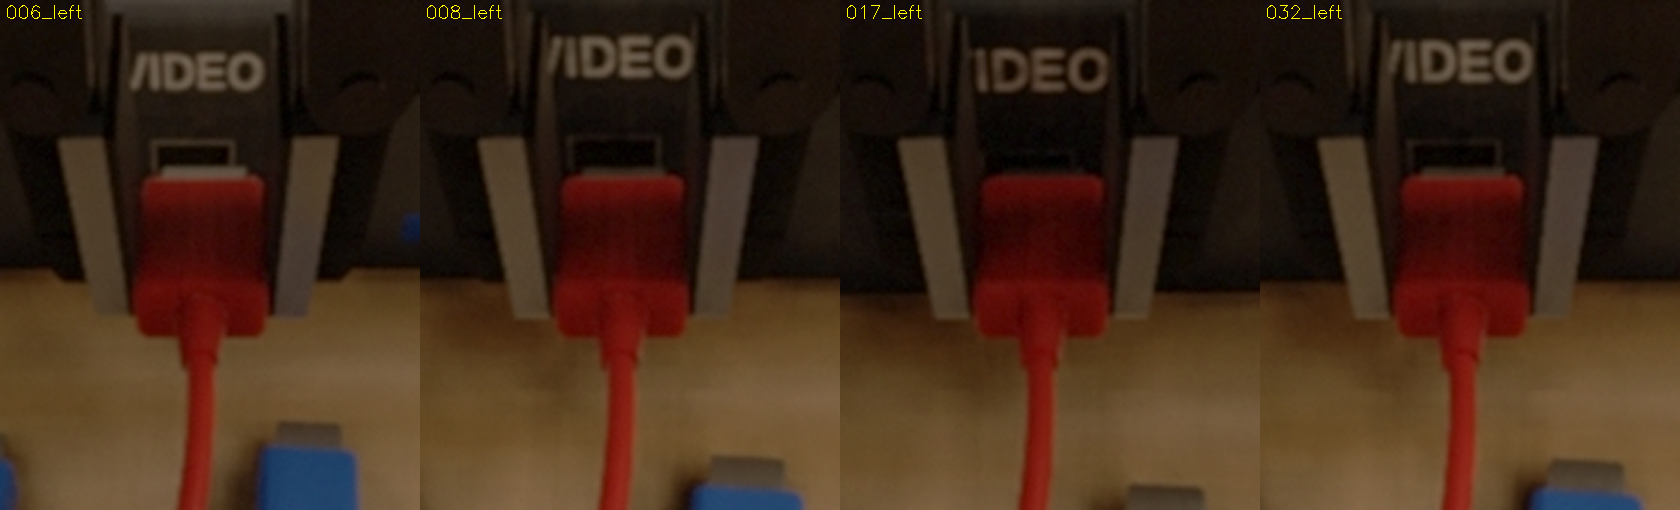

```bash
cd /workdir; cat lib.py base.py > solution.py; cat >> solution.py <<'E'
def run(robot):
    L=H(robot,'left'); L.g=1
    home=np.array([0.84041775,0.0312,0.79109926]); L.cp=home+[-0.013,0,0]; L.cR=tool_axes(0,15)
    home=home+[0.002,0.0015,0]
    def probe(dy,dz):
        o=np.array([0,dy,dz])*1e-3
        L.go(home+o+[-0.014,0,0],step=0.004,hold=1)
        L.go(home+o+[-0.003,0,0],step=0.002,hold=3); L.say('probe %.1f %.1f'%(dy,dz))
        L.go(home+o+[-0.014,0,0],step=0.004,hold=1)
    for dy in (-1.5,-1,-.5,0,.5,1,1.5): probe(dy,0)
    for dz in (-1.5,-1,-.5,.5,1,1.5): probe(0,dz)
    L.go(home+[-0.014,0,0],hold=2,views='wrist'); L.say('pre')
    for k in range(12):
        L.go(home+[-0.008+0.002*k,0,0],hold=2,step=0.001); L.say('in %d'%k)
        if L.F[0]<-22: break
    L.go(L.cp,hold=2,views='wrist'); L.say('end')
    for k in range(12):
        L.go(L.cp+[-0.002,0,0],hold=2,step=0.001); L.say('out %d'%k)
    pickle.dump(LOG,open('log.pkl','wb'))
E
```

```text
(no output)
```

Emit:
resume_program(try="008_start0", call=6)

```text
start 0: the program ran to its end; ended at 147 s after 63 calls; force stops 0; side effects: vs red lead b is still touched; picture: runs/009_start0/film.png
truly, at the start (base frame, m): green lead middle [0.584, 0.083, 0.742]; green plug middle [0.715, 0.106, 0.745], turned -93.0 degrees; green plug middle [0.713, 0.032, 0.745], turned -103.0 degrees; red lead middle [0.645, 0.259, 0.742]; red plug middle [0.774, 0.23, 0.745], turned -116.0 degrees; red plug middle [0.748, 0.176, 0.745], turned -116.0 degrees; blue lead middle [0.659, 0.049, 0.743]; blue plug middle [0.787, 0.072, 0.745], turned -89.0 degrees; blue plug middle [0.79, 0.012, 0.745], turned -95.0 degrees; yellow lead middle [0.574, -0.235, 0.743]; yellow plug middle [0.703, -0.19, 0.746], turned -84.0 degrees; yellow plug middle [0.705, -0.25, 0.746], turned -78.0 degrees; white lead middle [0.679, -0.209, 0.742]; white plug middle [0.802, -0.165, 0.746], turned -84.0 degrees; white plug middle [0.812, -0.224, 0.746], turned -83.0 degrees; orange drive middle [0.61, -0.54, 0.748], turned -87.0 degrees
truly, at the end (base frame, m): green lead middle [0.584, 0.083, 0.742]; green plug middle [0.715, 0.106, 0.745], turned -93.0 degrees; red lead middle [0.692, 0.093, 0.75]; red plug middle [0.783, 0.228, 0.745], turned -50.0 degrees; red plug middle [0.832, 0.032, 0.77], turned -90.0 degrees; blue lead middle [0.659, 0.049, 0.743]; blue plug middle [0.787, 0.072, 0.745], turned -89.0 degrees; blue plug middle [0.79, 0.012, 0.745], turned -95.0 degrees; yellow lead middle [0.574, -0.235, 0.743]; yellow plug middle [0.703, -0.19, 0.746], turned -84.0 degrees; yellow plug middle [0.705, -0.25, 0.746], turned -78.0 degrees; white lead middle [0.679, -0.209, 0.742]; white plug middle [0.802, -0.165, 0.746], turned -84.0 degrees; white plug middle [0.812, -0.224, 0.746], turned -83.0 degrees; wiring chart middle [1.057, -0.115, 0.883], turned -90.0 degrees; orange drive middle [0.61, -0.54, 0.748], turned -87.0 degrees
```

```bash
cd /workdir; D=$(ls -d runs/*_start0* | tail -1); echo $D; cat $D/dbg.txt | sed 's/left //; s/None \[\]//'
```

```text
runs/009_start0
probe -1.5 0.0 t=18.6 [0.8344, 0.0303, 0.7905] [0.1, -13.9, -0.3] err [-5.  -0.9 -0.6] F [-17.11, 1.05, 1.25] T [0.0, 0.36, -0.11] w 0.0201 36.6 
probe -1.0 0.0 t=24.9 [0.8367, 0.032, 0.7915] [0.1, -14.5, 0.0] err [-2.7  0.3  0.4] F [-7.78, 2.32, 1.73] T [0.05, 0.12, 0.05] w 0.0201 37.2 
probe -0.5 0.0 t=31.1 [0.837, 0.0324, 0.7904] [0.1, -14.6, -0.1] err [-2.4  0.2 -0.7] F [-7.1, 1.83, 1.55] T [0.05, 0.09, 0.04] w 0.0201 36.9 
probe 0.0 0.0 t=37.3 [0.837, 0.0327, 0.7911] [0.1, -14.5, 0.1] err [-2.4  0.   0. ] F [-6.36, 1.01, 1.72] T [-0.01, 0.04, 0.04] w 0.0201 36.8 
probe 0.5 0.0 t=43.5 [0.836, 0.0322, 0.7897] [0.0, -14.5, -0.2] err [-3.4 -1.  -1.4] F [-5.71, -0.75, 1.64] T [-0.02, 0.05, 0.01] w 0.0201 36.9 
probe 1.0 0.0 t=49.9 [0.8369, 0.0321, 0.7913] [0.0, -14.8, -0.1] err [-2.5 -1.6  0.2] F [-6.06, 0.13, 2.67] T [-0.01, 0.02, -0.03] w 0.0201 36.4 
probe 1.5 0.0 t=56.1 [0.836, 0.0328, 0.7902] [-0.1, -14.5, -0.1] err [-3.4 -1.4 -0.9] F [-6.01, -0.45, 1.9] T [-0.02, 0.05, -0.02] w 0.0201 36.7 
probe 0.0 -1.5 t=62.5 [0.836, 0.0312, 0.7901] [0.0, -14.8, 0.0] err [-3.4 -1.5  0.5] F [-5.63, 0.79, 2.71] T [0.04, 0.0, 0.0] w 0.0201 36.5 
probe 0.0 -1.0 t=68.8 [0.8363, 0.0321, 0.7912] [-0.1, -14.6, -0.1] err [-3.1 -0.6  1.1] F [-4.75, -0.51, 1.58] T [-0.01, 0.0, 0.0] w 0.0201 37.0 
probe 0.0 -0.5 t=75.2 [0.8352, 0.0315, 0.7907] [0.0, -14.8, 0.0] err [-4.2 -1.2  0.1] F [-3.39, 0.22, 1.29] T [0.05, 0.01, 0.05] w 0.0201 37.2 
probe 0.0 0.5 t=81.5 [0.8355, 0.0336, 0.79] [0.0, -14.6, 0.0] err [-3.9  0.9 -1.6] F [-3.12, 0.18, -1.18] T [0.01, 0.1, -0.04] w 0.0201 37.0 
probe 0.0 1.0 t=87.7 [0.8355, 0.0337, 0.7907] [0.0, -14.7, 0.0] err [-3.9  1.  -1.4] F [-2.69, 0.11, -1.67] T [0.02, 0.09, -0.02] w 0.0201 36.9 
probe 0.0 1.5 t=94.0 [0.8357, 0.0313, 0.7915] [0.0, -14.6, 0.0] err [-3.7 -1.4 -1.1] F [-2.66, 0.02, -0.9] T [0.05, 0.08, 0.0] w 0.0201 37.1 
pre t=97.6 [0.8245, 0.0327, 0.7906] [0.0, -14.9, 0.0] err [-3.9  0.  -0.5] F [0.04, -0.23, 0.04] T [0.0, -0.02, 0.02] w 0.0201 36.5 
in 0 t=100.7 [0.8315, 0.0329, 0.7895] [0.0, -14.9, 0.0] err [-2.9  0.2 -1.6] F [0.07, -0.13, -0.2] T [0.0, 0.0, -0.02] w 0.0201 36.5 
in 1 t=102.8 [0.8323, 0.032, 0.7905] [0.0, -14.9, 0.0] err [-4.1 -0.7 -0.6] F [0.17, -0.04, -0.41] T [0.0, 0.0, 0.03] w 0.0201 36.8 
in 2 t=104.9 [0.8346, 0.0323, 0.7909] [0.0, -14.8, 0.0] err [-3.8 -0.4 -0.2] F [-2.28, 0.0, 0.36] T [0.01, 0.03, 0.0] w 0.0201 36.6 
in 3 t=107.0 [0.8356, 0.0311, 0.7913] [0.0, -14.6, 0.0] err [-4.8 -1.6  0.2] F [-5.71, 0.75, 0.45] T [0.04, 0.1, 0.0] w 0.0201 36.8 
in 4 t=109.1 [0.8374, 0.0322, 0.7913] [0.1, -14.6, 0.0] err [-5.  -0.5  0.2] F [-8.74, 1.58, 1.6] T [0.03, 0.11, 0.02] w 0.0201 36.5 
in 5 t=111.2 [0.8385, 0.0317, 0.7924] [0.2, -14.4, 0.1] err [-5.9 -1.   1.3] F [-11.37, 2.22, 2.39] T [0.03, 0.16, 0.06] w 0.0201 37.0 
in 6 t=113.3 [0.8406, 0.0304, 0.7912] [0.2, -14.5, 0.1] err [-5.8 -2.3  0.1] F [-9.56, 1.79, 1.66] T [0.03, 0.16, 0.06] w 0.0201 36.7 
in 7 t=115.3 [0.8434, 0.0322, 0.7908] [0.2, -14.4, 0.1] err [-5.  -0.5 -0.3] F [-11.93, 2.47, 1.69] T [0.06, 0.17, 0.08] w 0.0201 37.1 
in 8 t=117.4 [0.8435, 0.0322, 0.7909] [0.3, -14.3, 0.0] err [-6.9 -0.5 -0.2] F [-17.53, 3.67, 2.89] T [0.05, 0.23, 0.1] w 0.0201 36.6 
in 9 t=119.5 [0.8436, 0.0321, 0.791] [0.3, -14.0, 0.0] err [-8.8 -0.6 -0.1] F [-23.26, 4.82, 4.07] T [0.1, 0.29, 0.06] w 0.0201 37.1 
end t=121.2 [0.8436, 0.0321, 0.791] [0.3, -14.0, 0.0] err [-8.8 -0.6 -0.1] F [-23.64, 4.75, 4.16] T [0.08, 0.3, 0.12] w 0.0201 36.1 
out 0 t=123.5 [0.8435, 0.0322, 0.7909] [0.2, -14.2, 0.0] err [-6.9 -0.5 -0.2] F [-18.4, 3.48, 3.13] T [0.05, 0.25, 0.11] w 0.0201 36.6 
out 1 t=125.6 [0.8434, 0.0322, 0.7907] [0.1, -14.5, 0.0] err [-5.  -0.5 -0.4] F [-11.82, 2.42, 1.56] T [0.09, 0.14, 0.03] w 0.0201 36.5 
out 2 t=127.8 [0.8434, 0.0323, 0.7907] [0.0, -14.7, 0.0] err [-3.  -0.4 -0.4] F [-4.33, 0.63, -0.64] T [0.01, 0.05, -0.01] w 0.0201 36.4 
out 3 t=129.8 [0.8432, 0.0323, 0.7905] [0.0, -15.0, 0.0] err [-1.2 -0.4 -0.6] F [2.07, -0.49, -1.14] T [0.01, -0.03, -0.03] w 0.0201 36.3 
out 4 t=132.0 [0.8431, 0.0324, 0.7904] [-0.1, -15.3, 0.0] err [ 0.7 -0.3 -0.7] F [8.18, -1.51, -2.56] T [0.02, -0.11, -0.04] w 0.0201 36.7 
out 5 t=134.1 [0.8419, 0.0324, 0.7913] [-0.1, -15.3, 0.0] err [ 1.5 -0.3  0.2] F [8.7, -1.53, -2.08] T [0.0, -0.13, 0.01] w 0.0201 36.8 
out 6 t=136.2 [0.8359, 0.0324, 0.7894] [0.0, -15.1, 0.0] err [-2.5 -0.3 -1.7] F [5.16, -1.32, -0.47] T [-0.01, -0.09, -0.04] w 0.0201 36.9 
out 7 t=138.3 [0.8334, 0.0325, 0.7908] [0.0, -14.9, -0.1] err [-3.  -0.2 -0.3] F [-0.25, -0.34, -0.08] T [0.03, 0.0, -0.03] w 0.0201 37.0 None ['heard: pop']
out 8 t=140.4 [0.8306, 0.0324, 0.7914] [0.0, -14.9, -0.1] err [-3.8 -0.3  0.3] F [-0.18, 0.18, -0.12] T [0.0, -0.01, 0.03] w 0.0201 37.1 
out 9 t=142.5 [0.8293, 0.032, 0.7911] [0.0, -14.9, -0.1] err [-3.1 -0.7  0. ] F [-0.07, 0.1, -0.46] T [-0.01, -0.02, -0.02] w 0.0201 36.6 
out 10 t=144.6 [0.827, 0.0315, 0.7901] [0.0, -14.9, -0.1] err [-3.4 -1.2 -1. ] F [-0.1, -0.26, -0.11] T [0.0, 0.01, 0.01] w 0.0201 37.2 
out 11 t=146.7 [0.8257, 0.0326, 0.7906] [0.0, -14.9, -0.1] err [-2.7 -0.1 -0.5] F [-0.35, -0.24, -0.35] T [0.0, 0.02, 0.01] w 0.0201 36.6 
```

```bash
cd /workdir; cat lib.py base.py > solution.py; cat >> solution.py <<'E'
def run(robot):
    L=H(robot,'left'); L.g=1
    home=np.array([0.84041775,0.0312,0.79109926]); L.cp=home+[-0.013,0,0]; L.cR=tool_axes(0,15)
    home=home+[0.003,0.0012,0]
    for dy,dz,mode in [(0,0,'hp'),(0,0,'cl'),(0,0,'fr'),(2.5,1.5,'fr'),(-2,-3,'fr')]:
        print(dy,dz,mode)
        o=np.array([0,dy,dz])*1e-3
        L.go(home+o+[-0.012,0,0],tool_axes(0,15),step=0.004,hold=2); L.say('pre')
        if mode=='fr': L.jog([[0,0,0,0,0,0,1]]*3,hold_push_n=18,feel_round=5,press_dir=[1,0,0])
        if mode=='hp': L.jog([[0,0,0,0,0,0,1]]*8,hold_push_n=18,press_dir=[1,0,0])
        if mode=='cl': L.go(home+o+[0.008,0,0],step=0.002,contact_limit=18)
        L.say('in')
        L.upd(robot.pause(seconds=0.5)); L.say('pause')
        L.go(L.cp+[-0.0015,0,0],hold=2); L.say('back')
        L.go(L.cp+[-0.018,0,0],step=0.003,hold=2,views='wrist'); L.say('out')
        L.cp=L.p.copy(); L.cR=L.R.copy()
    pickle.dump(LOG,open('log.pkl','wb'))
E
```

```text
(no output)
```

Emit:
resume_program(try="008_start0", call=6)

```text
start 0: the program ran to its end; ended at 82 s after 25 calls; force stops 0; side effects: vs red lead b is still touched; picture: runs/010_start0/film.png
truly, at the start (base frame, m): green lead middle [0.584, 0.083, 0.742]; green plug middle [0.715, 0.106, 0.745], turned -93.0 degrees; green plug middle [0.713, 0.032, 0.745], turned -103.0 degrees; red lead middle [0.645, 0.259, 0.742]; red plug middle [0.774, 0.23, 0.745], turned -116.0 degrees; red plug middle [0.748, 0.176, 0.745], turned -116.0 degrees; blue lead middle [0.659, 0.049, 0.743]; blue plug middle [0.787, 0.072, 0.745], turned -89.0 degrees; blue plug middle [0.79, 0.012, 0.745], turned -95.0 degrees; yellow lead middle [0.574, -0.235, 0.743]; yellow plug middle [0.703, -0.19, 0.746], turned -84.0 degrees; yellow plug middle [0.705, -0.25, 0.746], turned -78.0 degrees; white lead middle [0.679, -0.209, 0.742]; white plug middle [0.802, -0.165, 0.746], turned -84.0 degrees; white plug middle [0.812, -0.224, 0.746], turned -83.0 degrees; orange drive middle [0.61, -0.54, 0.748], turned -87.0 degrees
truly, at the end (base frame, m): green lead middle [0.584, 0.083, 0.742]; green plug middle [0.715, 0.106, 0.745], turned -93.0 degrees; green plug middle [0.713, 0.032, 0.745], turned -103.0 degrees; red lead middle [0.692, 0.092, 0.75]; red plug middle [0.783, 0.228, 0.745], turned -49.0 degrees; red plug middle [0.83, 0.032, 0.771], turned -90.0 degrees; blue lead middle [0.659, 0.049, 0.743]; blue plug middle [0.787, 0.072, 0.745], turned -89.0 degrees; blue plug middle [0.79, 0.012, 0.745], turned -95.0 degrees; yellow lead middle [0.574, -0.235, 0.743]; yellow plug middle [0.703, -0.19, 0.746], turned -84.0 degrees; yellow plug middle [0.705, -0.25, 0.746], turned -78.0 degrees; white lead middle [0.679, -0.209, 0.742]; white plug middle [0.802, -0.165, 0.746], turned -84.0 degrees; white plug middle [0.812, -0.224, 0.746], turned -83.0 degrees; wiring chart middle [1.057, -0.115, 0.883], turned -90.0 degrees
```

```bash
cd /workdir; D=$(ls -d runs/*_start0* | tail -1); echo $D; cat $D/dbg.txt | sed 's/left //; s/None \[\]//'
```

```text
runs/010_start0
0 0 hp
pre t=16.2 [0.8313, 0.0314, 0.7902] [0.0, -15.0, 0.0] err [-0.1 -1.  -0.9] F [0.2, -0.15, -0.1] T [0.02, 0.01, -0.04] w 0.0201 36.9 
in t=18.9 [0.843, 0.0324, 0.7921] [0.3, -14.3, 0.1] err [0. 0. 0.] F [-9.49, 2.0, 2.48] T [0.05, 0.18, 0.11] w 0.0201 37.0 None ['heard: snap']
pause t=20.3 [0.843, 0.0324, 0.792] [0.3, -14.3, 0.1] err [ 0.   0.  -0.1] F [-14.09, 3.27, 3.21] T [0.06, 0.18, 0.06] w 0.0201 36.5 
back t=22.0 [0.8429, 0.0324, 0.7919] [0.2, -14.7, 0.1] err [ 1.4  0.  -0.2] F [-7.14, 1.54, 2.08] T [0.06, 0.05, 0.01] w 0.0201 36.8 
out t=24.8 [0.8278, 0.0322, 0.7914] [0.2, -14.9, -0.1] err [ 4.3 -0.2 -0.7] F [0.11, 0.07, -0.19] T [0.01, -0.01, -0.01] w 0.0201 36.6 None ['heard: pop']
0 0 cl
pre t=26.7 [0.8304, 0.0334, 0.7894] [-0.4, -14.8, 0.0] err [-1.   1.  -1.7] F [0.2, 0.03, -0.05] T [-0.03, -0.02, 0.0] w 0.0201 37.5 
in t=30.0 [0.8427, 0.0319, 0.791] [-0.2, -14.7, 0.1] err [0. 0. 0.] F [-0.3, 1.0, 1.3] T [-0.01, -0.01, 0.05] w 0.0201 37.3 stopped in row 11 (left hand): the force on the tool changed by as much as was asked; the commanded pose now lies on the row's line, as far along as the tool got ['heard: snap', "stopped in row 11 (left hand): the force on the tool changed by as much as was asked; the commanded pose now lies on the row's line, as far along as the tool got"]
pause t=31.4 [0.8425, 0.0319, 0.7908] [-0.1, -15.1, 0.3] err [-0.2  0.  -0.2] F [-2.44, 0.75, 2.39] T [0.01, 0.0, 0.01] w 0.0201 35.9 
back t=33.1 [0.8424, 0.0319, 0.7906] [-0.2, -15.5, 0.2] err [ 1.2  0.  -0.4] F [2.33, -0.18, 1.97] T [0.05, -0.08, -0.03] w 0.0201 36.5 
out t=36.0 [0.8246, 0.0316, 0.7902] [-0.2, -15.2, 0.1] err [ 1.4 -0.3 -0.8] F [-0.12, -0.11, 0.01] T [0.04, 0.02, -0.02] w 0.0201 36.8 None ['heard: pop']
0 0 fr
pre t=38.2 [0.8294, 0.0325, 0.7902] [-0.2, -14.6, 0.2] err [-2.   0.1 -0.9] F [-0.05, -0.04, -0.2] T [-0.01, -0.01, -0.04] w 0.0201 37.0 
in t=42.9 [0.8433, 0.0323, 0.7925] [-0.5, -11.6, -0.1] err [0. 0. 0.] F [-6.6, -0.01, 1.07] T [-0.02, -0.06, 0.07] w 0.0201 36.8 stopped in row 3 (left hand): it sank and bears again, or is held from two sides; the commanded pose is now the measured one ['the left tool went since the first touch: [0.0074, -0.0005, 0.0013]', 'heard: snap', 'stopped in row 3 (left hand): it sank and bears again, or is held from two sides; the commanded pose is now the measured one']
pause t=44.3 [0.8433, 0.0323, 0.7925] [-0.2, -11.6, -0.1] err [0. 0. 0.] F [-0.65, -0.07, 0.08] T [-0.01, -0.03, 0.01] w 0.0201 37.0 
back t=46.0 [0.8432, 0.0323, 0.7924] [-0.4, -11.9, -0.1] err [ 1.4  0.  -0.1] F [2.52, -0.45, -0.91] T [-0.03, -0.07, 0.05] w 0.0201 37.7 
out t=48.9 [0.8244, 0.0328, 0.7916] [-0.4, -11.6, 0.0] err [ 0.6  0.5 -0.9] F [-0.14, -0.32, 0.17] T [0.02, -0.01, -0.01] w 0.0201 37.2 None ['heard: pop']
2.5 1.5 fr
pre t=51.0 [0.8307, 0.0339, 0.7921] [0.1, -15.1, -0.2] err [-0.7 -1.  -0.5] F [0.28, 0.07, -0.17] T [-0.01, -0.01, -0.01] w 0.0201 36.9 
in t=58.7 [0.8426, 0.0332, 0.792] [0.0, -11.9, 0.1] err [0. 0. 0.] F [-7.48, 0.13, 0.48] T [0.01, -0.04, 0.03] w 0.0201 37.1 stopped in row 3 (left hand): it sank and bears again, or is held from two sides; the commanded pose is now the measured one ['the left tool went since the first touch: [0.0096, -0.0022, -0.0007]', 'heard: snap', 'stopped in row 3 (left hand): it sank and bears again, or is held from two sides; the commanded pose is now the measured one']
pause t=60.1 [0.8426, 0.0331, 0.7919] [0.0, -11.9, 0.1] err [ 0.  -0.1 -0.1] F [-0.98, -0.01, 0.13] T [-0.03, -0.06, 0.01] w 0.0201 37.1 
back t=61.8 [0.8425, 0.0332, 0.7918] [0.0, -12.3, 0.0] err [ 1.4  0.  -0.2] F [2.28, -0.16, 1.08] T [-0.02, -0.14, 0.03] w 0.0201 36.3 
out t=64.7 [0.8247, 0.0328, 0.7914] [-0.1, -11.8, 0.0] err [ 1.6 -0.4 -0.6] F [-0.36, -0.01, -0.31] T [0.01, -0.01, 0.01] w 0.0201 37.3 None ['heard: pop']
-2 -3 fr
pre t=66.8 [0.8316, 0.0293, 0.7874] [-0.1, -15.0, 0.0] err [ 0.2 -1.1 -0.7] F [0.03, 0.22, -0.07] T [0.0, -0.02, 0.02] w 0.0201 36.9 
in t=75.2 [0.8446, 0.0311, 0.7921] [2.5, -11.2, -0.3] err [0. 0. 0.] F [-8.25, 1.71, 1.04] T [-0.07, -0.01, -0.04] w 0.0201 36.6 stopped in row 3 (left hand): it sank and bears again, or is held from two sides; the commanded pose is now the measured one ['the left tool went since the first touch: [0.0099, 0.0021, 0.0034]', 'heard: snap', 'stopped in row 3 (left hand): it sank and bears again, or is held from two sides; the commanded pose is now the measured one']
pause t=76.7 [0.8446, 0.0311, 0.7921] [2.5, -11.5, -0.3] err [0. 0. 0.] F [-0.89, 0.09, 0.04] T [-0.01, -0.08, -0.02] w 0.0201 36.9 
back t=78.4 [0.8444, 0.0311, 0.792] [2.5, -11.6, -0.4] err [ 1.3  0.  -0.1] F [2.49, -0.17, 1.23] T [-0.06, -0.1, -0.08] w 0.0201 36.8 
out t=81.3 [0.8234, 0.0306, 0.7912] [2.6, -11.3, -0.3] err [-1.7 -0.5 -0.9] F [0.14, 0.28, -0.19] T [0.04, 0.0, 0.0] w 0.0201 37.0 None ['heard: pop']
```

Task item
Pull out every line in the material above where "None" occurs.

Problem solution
cd /workdir; D=$(ls -d runs/*_start0* | tail -1); echo $D; cat $D/dbg.txt | sed 's/left //; s/None \[\]//'
out 7 t=138.3 [0.8334, 0.0325, 0.7908] [0.0, -14.9, -0.1] err [-3.  -0.2 -0.3] F [-0.25, -0.34, -0.08] T [0.03, 0.0, -0.03] w 0.0201 37.0 None ['heard: pop']
cd /workdir; D=$(ls -d runs/*_start0* | tail -1); echo $D; cat $D/dbg.txt | sed 's/left //; s/None \[\]//'
in t=18.9 [0.843, 0.0324, 0.7921] [0.3, -14.3, 0.1] err [0. 0. 0.] F [-9.49, 2.0, 2.48] T [0.05, 0.18, 0.11] w 0.0201 37.0 None ['heard: snap']
out t=24.8 [0.8278, 0.0322, 0.7914] [0.2, -14.9, -0.1] err [ 4.3 -0.2 -0.7] F [0.11, 0.07, -0.19] T [0.01, -0.01, -0.01] w 0.0201 36.6 None ['heard: pop']
out t=36.0 [0.8246, 0.0316, 0.7902] [-0.2, -15.2, 0.1] err [ 1.4 -0.3 -0.8] F [-0.12, -0.11, 0.01] T [0.04, 0.02, -0.02] w 0.0201 36.8 None ['heard: pop']
out t=48.9 [0.8244, 0.0328, 0.7916] [-0.4, -11.6, 0.0] err [ 0.6  0.5 -0.9] F [-0.14, -0.32, 0.17] T [0.02, -0.01, -0.01] w 0.0201 37.2 None ['heard: pop']
out t=64.7 [0.8247, 0.0328, 0.7914] [-0.1, -11.8, 0.0] err [ 1.6 -0.4 -0.6] F [-0.36, -0.01, -0.31] T [0.01, -0.01, 0.01] w 0.0201 37.3 None ['heard: pop']
out t=81.3 [0.8234, 0.0306, 0.7912] [2.6, -11.3, -0.3] err [-1.7 -0.5 -0.9] F [0.14, 0.28, -0.19] T [0.04, 0.0, 0.0] w 0.0201 37.0 None ['heard: pop']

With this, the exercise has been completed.